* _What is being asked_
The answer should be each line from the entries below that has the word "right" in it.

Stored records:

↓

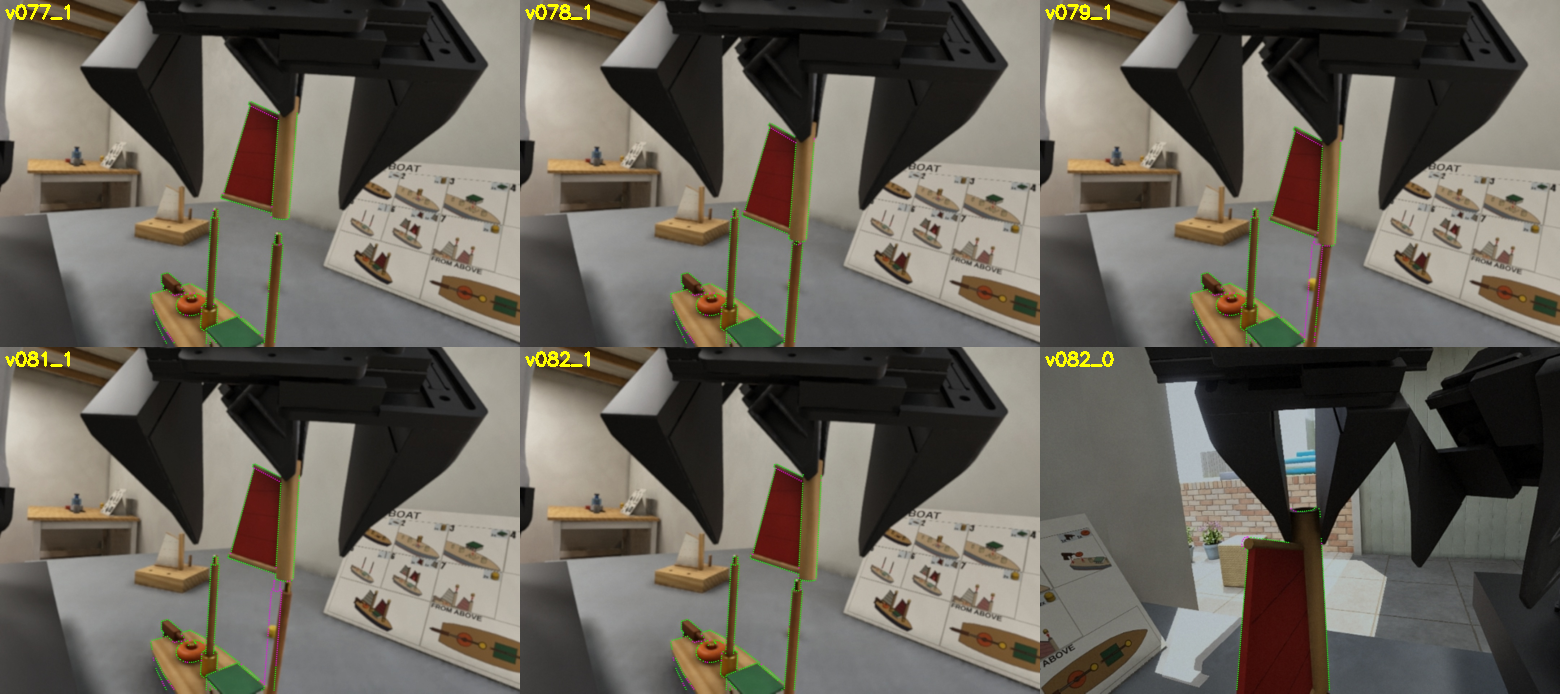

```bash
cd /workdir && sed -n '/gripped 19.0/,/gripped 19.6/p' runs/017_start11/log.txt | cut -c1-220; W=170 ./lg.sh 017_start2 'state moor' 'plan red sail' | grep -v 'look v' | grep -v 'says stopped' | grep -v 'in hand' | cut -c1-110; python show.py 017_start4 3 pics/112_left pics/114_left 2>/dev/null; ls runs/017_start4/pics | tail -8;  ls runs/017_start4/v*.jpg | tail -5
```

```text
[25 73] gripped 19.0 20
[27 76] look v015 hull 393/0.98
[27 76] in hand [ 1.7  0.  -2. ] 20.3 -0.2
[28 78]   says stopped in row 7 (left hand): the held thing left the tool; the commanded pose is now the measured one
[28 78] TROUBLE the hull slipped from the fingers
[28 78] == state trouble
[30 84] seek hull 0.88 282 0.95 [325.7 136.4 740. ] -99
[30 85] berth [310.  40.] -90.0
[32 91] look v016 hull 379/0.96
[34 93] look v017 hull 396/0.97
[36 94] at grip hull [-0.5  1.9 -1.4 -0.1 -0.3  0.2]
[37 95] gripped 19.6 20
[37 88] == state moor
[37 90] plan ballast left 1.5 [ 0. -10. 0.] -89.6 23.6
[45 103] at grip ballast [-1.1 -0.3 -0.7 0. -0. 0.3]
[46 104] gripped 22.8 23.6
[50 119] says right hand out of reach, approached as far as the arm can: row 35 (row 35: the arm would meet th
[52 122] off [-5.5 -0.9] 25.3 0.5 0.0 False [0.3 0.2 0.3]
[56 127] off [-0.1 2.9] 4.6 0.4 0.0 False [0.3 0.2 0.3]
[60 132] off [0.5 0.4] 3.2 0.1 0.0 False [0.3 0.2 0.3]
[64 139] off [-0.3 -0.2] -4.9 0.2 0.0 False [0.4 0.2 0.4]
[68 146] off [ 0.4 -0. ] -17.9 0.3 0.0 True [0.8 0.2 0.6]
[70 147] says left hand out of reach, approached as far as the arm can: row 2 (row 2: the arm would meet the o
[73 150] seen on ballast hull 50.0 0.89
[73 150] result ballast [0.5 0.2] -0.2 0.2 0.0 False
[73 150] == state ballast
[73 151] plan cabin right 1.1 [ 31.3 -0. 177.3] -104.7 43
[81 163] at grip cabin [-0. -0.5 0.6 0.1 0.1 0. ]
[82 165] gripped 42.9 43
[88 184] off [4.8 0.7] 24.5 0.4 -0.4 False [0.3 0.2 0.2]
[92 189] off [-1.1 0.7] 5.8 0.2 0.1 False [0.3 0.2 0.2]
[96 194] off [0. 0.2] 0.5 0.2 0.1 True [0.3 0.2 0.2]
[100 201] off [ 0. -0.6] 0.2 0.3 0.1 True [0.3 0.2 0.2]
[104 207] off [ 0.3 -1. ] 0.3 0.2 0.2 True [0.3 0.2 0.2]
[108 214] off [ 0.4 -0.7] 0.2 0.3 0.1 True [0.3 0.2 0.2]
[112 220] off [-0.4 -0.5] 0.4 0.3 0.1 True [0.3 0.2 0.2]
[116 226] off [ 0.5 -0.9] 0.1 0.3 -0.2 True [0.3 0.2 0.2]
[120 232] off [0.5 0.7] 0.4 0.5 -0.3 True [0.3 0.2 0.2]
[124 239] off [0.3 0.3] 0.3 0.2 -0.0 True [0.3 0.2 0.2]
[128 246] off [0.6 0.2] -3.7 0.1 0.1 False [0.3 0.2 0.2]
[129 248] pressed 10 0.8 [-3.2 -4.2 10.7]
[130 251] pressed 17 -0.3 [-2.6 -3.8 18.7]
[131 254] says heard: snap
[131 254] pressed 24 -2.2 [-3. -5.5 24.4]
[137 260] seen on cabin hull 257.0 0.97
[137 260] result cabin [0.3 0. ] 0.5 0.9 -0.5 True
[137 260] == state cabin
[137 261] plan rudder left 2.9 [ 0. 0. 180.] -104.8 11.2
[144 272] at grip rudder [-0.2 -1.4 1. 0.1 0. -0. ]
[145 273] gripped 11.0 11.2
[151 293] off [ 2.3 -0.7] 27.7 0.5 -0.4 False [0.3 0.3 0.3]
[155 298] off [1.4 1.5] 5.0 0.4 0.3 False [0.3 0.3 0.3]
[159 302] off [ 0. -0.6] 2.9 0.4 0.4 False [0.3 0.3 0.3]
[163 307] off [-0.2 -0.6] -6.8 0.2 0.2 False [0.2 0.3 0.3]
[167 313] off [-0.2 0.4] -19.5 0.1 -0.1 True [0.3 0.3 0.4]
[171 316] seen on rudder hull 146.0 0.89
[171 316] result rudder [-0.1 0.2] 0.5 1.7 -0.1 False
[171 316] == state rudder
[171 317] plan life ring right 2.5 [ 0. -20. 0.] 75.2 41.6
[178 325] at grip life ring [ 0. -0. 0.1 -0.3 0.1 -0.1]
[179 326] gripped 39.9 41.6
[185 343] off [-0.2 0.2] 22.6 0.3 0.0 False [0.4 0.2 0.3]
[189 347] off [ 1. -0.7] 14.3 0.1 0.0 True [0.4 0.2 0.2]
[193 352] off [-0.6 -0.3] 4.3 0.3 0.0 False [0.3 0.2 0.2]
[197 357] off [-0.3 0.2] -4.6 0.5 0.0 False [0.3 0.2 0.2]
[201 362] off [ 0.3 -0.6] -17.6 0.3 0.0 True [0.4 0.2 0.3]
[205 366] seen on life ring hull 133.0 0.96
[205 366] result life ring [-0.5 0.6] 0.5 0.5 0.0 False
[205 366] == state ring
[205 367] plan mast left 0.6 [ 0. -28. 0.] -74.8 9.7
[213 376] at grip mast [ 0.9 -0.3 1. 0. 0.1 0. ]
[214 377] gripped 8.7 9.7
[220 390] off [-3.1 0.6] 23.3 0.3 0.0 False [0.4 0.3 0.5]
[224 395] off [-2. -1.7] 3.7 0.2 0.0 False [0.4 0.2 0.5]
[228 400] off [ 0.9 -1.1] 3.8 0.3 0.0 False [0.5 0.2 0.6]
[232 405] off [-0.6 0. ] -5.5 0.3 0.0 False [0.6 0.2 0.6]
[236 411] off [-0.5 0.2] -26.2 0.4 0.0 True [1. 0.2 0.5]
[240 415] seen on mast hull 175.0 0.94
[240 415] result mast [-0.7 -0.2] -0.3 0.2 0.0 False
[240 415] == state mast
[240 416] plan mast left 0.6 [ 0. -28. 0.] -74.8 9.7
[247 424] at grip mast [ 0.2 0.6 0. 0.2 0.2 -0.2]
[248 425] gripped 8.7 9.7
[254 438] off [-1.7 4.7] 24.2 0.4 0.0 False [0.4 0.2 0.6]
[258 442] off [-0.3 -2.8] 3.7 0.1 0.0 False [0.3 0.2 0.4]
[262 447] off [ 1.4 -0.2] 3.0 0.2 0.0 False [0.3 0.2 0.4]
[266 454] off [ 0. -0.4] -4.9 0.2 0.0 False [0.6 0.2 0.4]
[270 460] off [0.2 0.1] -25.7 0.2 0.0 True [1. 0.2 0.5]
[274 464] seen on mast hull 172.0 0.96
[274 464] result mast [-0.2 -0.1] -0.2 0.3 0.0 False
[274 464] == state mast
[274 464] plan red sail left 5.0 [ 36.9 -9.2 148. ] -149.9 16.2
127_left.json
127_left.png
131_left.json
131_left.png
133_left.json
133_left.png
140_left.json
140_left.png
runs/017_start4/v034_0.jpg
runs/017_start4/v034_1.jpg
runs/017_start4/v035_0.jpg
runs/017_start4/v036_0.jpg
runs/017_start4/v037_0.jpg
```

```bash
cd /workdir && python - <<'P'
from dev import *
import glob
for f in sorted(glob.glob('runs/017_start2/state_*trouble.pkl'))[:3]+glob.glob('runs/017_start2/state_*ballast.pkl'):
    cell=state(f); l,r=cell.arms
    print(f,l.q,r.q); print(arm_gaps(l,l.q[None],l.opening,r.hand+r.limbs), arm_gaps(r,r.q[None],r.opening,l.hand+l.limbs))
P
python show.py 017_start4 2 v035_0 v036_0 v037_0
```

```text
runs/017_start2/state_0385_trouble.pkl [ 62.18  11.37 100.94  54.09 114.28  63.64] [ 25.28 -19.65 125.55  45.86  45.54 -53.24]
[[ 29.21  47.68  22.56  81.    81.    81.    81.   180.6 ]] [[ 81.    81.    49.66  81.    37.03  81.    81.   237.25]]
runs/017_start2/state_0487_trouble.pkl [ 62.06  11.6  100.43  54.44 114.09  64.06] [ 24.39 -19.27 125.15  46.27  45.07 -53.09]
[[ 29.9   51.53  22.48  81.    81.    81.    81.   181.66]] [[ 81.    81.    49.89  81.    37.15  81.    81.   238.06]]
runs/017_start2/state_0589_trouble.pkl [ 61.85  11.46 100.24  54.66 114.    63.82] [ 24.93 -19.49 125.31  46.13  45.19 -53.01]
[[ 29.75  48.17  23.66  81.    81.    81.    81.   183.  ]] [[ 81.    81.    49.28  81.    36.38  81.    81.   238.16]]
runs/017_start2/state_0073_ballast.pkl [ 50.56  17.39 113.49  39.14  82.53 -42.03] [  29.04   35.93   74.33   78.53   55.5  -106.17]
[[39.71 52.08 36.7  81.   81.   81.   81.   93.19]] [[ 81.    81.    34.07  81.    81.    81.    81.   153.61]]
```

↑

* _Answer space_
[50 119] says right hand out of reach, approached as far as the arm can: row 35 (row 35: the arm would meet th
[73 151] plan cabin right 1.1 [ 31.3 -0. 177.3] -104.7 43
[171 317] plan life ring right 2.5 [ 0. -20. 0.] 75.2 41.6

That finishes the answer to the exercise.